Carlos Solana se mostró contrariado, pretendió darme excusas y refinó sus modales para pedirme tiempo, para comunicarme que en realidad mi hijo fue víctima de los guerrilleros, que lo encañonaron por la espalda cuando abordaba su automóvil en el estacionamiento del Tec de Monterrey, que lo obligaron a manejar hasta fuera de la ciudad, y meterse en la cajuela estrecha, a mi hijo, un hombrón fornido que a los 18 años medía 1.94 m de altura. El guerrillero hijo de la señora Rosario Ibarra de Piedra encabezaba el grupo e inyectó a mi hijo morfina o algún otro anestésico; y cuando finalmente despertó a punto de ahogarse dentro de la cajuela, golpeó con toda su fuerza y los vecinos de la colonia La Moderna escucharon los palmetazos en el carro y llamaron a la policía que recogió el carro y rescató a mi hijo.
“—Usted, me dijo Solana, es amigo del obispo Sergio Méndez Arceo, izquierdista de lo más extremo, que cuando viene a Monterrey se hospeda en su casa. ¿No será que su hijo se ha contagiado de las ideas de la izquierda violenta y que en realidad estaba de acuerdo con los guerrilleros?”.
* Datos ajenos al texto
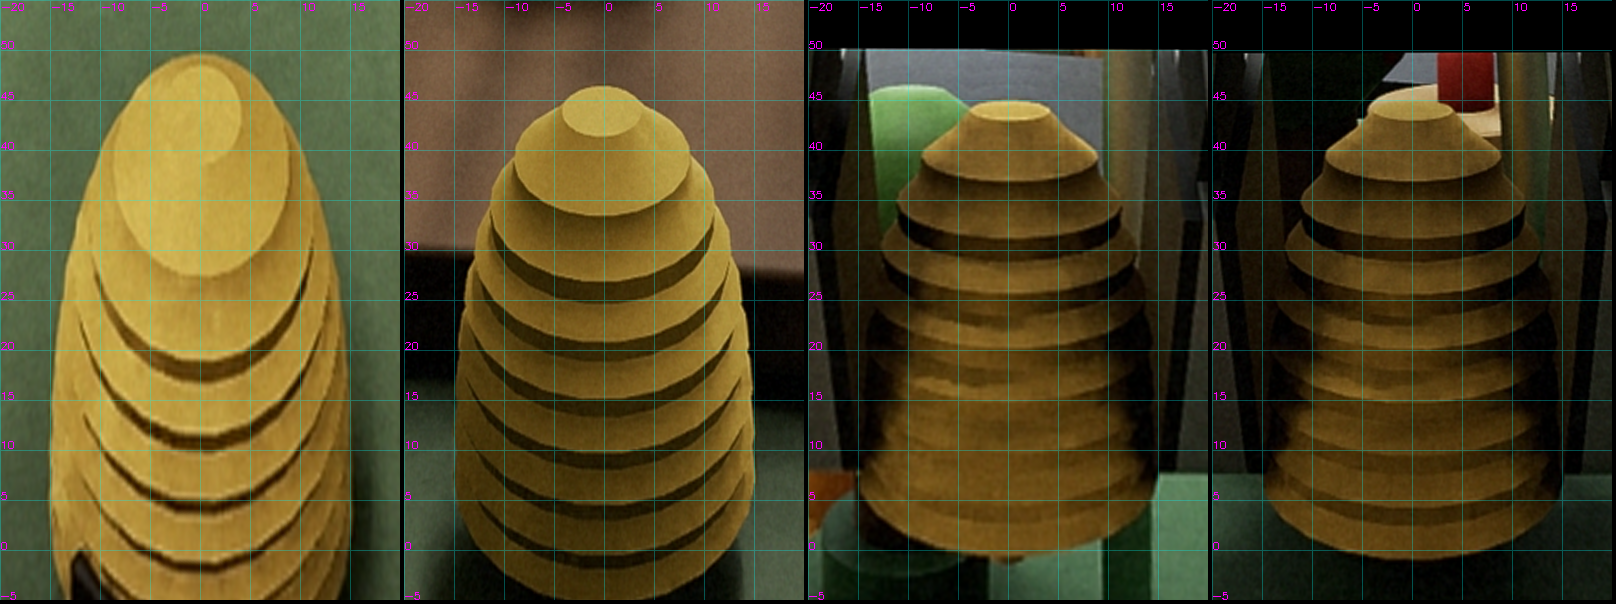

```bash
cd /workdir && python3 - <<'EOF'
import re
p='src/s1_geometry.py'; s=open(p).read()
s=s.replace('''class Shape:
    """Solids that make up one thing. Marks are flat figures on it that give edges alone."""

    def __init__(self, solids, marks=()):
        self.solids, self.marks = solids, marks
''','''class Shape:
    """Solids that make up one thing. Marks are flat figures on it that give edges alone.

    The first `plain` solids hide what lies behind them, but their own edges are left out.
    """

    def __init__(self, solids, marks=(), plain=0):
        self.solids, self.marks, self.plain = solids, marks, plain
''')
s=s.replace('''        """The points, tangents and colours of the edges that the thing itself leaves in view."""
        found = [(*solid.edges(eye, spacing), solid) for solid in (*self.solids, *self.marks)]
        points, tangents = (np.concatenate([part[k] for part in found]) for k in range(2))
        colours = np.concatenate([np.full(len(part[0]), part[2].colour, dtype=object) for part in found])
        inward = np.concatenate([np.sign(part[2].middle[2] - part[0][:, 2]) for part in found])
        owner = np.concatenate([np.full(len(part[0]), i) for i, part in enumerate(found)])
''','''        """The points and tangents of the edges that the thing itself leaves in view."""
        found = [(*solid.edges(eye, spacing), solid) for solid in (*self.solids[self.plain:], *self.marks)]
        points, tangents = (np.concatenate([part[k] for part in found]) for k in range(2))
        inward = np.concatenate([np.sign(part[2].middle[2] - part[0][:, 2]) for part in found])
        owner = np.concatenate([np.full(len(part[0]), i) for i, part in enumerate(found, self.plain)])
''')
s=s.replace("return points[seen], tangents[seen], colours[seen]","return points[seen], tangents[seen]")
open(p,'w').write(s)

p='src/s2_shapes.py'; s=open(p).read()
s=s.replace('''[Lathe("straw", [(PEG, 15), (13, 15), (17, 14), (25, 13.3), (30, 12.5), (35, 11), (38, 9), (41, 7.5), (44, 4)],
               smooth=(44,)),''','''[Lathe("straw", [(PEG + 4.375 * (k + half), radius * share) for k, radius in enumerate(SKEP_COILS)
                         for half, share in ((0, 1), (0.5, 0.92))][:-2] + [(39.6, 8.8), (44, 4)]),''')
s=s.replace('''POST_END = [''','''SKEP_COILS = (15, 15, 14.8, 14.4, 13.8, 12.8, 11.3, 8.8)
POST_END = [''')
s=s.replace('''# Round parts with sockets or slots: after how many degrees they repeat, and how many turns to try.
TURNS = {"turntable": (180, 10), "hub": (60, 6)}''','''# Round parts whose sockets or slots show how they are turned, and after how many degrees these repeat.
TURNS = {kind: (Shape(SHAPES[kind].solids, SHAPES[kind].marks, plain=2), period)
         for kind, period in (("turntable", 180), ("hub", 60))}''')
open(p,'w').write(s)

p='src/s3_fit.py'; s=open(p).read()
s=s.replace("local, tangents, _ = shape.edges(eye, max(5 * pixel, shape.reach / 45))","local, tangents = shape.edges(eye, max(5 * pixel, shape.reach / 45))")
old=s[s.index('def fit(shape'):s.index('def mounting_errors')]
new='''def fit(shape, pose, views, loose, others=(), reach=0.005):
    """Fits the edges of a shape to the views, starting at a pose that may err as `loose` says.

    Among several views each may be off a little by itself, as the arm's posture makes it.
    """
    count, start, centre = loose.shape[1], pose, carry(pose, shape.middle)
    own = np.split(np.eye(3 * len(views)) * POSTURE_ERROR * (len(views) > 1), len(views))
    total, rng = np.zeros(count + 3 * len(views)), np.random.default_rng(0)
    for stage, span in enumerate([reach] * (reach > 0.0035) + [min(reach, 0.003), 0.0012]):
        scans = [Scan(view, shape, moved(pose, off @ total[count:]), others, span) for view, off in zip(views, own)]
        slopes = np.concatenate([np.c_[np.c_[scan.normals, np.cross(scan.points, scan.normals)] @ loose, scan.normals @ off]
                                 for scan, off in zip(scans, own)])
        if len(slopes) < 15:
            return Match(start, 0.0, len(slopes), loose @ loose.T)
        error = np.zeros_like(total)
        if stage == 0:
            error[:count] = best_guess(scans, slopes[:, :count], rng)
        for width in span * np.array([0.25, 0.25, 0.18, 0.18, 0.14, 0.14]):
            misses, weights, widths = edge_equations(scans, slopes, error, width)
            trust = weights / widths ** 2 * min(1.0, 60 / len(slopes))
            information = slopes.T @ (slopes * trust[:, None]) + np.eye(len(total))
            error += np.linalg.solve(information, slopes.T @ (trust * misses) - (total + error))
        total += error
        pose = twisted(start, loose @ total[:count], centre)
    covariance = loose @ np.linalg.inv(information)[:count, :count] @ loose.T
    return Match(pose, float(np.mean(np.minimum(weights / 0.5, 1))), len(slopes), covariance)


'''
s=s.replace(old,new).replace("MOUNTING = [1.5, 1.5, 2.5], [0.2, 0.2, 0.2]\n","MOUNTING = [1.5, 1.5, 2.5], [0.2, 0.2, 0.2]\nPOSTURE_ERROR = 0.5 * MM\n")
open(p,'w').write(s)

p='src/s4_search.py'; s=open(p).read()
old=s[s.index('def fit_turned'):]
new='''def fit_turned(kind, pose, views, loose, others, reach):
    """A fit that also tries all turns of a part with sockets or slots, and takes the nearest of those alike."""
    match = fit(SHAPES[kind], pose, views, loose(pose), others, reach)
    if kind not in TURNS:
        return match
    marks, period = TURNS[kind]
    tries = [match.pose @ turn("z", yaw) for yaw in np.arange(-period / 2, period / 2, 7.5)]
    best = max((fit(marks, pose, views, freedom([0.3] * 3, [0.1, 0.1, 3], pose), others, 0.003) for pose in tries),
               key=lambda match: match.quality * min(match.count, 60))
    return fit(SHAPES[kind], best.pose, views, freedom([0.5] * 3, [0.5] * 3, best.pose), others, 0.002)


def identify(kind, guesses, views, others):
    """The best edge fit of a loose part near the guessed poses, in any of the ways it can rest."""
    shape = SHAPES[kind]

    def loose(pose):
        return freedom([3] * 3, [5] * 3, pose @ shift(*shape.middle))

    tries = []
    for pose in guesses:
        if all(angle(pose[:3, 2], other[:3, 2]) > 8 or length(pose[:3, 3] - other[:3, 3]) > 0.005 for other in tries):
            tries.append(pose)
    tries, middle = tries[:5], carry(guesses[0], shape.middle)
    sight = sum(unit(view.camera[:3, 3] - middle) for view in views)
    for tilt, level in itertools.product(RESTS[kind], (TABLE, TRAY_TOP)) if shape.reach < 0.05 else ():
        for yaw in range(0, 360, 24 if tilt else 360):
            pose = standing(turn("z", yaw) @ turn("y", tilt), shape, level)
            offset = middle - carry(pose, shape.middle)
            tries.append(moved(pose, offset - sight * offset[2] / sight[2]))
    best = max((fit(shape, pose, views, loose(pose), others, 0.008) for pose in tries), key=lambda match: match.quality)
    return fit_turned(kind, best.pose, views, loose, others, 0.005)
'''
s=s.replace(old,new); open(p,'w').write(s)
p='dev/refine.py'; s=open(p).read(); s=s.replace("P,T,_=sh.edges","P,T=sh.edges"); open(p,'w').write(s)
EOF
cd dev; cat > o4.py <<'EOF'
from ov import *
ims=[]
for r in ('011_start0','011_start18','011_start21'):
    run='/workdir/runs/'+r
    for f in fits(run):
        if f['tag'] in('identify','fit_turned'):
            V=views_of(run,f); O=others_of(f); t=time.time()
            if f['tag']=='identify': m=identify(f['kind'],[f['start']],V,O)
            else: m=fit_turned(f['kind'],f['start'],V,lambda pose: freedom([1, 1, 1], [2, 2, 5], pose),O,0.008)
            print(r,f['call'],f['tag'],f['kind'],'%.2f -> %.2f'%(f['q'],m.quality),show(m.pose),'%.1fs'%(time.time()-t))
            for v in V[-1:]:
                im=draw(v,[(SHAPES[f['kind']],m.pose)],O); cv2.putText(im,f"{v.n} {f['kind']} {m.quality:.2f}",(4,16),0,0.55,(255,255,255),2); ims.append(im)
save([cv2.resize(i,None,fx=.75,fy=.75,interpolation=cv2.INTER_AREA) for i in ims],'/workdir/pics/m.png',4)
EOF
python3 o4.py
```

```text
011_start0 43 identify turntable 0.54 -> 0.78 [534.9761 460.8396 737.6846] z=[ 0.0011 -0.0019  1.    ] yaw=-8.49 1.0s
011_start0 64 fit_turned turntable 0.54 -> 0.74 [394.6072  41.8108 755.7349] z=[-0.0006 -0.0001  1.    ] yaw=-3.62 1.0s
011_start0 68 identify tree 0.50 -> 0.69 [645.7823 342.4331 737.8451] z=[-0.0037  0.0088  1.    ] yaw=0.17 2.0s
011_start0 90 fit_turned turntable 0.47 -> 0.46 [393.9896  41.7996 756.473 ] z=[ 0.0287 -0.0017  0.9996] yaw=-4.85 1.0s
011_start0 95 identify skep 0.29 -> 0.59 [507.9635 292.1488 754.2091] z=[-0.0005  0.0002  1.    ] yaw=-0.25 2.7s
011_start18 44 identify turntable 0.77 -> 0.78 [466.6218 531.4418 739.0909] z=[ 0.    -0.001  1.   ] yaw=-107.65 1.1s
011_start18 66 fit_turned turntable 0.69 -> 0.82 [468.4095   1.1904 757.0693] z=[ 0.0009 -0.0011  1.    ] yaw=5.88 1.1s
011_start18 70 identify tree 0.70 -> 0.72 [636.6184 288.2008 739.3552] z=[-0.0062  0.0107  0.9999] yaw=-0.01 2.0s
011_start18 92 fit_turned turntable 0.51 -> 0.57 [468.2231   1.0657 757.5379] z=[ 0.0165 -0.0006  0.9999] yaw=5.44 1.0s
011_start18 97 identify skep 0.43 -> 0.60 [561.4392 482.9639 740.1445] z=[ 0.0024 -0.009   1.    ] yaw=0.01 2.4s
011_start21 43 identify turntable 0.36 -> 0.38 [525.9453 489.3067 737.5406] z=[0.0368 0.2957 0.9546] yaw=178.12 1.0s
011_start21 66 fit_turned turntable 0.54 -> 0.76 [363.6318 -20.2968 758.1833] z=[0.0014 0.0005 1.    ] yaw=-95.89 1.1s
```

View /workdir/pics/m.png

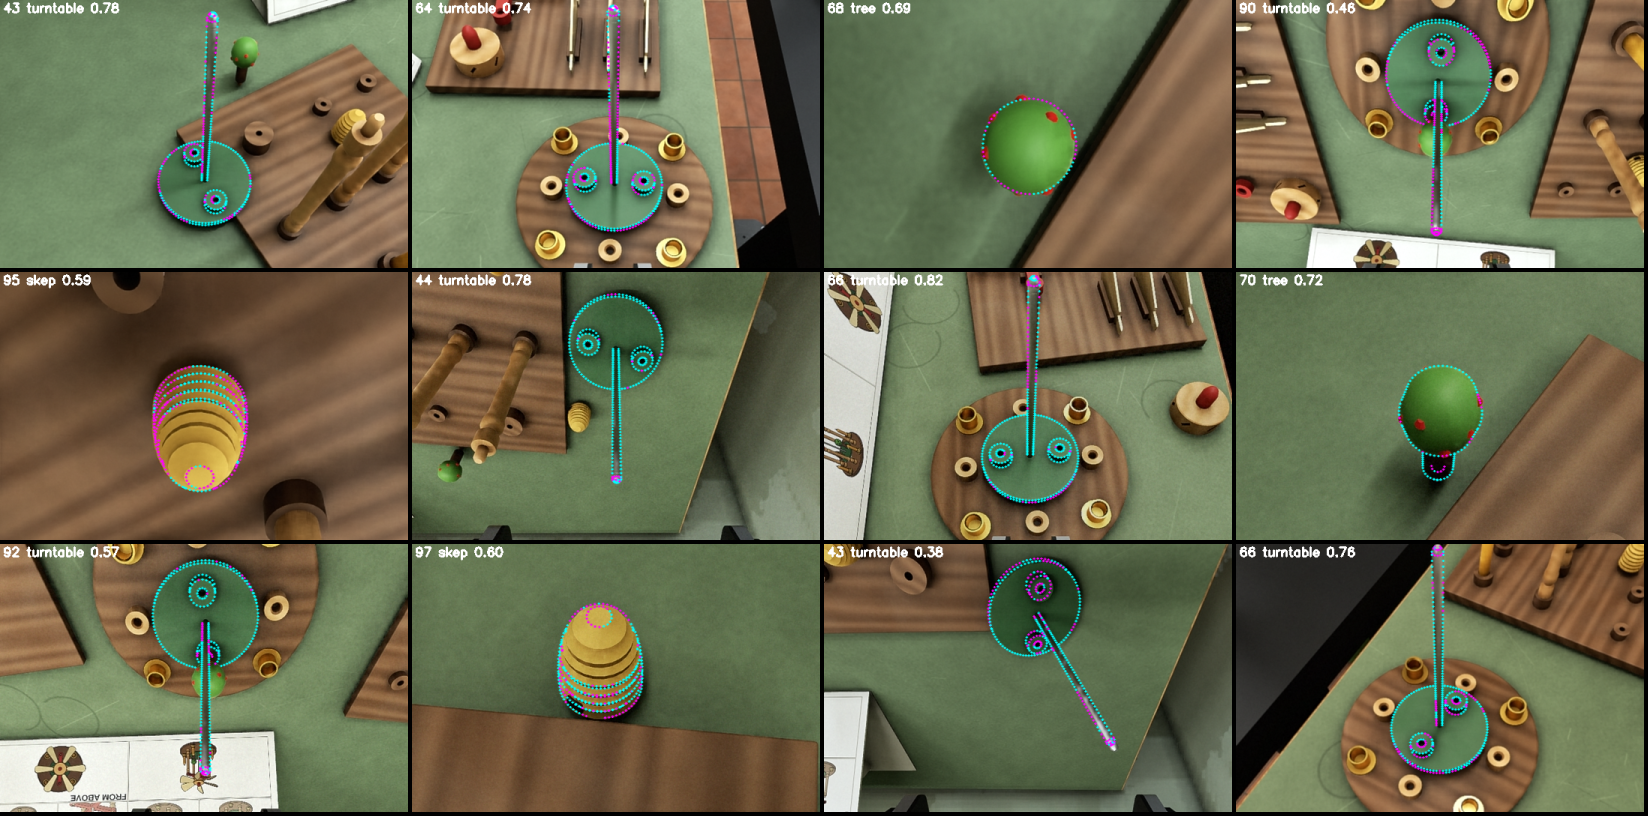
Solana tuvo que soportar mi ira y conminaciones, y al fin me entregó a mi hijo; quien a los pocos días resultó aquejado por una maligna hepatitis.
Los discursos se sucedieron en esa comida de EL UNIVERSAL, y cuando me despedía de amigos y conocidos, Rosario Ibarra de Piedra me abordó desde su pequeña estatura:
“—Jorge Eugenio, yo supe que mi hijo el guerrillero secuestró a uno de tus hijos y le causó grave daño con una inyección que le aplicó para dormirlo y que la policía del gobernador Pedro Zorrilla te causó molestias. Yo quiero pedirte, en nombre de mi hijo desaparecido y de mí misma, que me perdonen el mal que les hicimos.
Le extiendo un abrazo y exclamo con la voz quebrada: —Tienes mi perdón y creo que el de todos los míos.”
En el interior de mi espíritu, recuerdo de repente las palabras de un poema de alguno de mis libros de poesía política: “Restañemos con la esperanza el duelo / reparar las ofensas / es mirar los luceros / que con la noche asoman / es sentir que el corazón se abriga con la lumbre / y del perdón que es hogar de la justicia”.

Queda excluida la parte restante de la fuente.